S’il est fermé à la religion, le monde de l’entreprise s’ouvre de plus en plus à des formes de spiritualité très individuelles, en partie inspirées par les philosophies bouddhistes…
La spiritualité, c’est un sillon que l’on creuse, pour approfondir la connaissance que l’on a de soi et mieux comprendre ce qu’est l’autre. Mais dans sa quête, parfois, de « collection » des meilleurs éléments de telle ou telle religion, de composition de nouveaux « bouquets » spirituels, je demeure sceptique – comme vis-à-vis de toute approche ultra-synchrétiste. Notre société a tendance à confondre respect de l’autre, métissage et possibilité de tout synchrétiser au gré de ses besoins. Agréger les choses et les recomposer en fonction de nos besoins, c’est là une idée qui fleure bon, sans le dire, l’utilitarisme, et à mon sens, une des idées les plus étrangères à la spiritualité. Toute spiritualité est indissociable des notions d’effort et de limite et, à un moment donné, rencontre l’idée de Loi sous une forme ou sous une autre. La perception de la Loi est le grand événement, pour l’individu, de sa quête spirituelle ; comprendre, admettre que la transcendance est quelque chose qui le cas échéant peut s’opposer à nous, à notre tendance naturelle à l’expansion illimitée de nos besoins, de nos désirs, puis socialiser cette sagesse en des institutions qui nous font la partager et la transmettre à d’autres, dans un vivre ensemble, voilà la religion à son meilleur, assez éloignée, il faut le dire, des recherches forcenées du « bien-être » qui se jouent parfois sous le doux nom de « spiritualités ».

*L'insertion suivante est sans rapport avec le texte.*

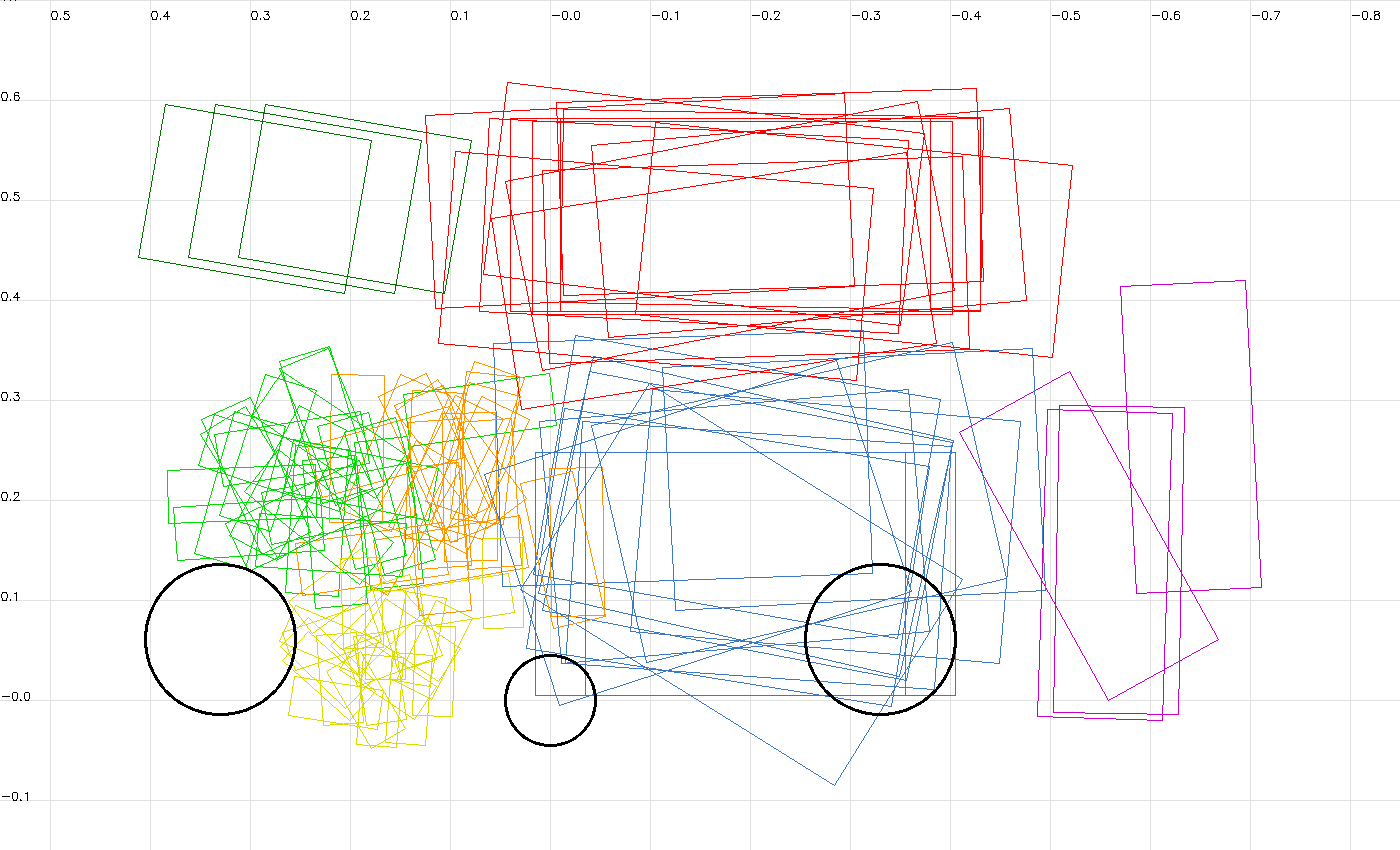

Le judaïsme parle-t-il de bonheur ?Disons que le bonheur n’est pas une finalité directe. Nous avons davantage tendance à placer le monde et ce que nous avons à y faire dans la perspective d’une responsabilité, d’un devoir. Cette perspective de la responsabilité, et du devoir de « faire », c’est ce que nous nommons « alliance ». L’alliance avec Dieu est la conscience que Dieu, tout en nous donnant le monde « et tout ce qu’il contient », nous laisse aussi une place, exige de nous que nous prenions notre place pour parfaire ce monde. Cette confiance en nous placée, tel est notre bonheur, le bonheur d’une responsabilité pleine de sens et orientée vers le bien, en tout cas vers le mieux.